CHICAGO (Reuters) - The first commercial-scale cellulosic ethanol plants should come on line by late 2009 or early 2010, and the industry remains poised to meet a U.S. government goal to increase biofuels use five-fold by 2022, the head of a leading energy crop company said on Monday.
“We should see the first commercial-scale plants coming on line in late-2009, early-2010,” said Richard Hamilton, President and CEO of California-based Ceres, speaking at the Reuters Global Agriculture and Biofuels Summit.
Widely touted as the future of biofuels production, cellulosic ethanol is made from non-food sources such as wood chips or plant stalks and leaves.
Ceres develops high biomass yielding crops such as switchgrass and miscanthus for future use as dedicated energy crops.
The majority of ethanol produced in the United States is currently made from corn grain.
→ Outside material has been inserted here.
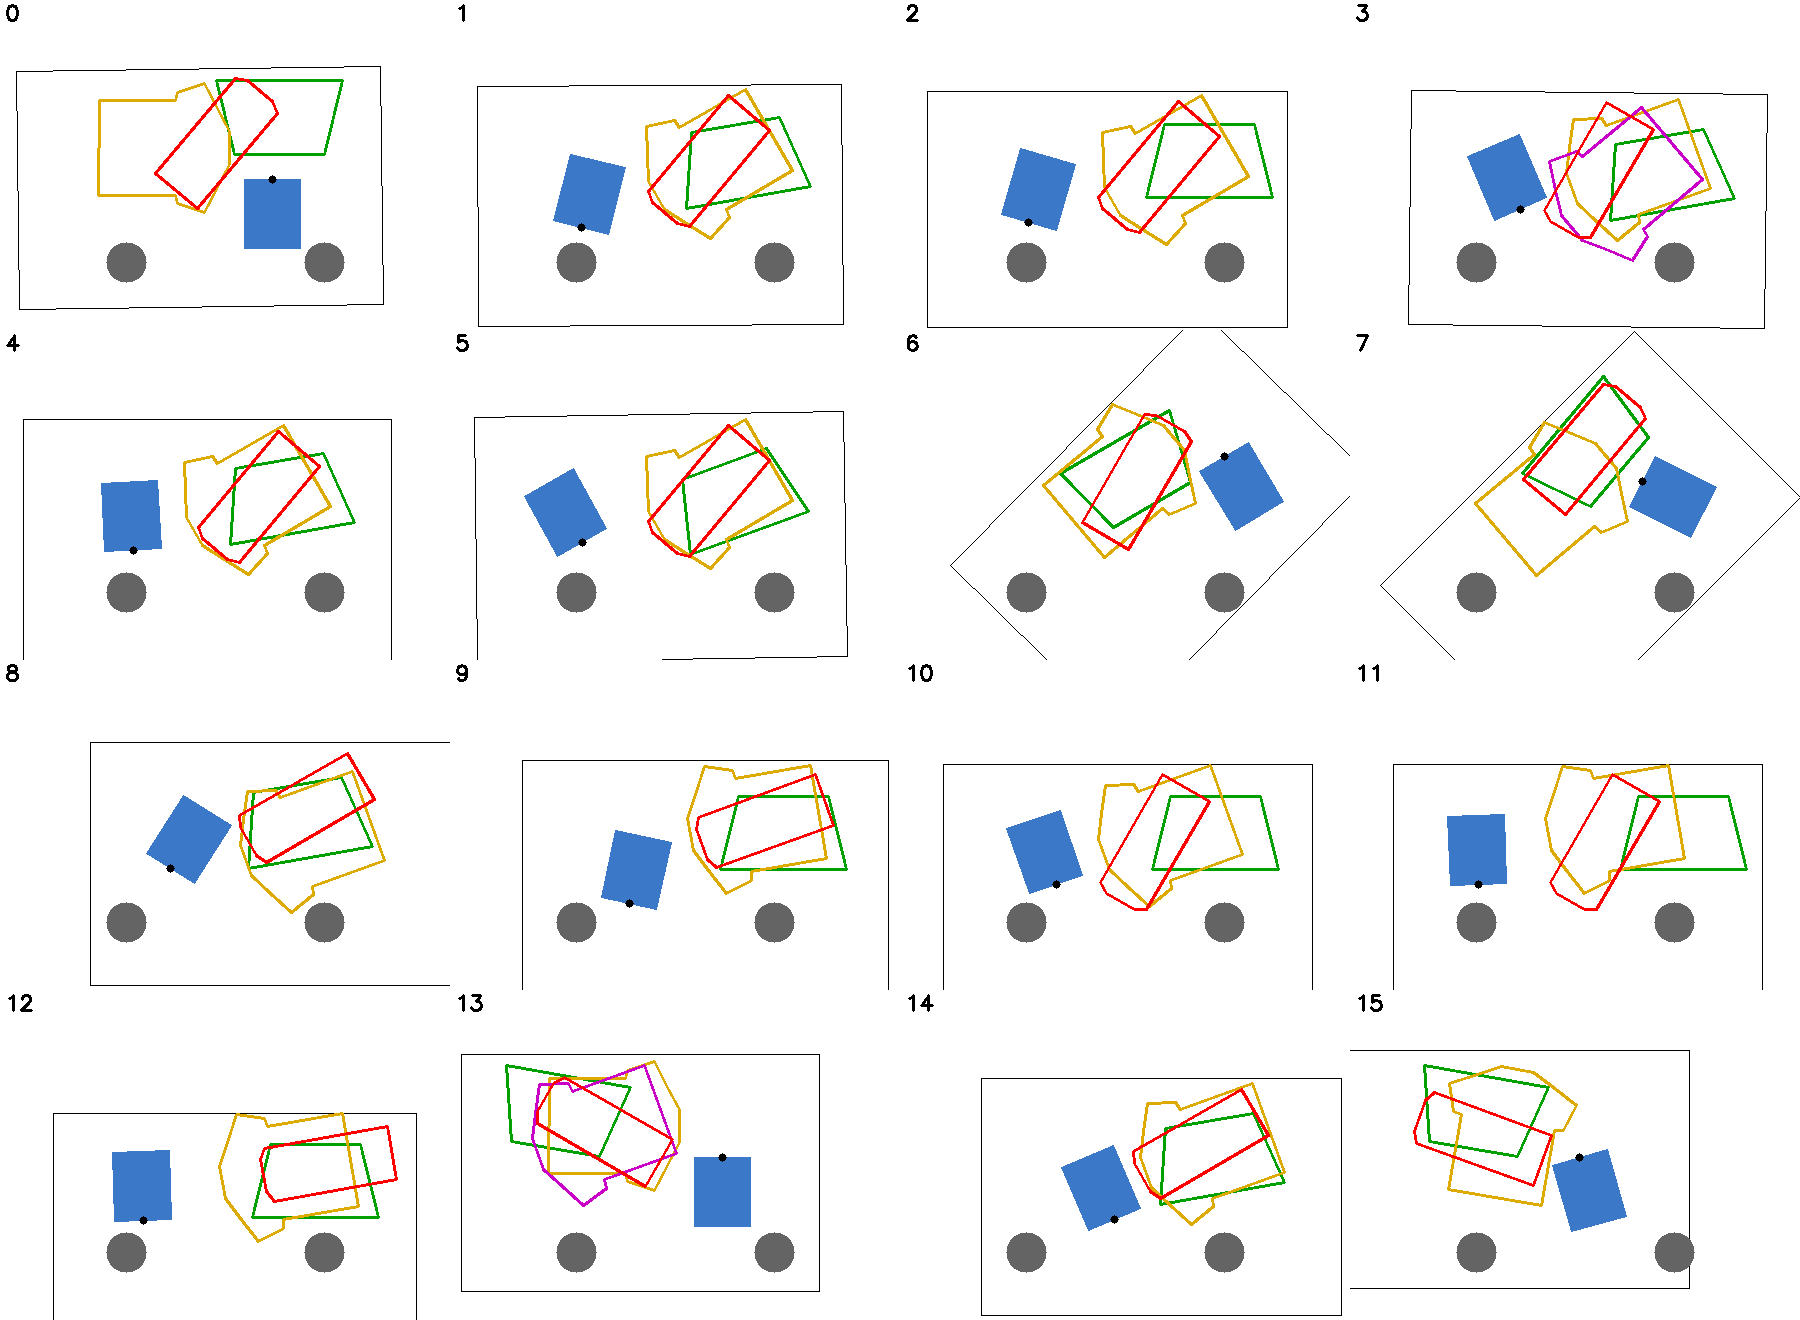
It currently costs at least twice as much to make ethanol from cellulosic feedstocks than from corn.
Those high costs have thus far limited expansion of cellulosic technology beyond the demonstration phase, but an injection of government funding has sped the process in recent months.
The U.S. Department of Energy rolled out about $1.1 billion in funds to research bioenergy and build six commercial-scale biorefineries to help achieve the goal of increasing renewable fuels use to 36 billion gallons over the next 15 years.
Some or all of those six plants should be up and running in about two years, Hamilton said.
Those and other first generation plants will be small and costly to operate, but later generations will be much larger and much more efficient, he said.
“I sometimes refer to a cellulosic biorefinery as the ultimate flat-screen TV. The first few that roll off the assembly line are pretty expensive, but the costs come down once they shake out those operating costs,” Hamilton said.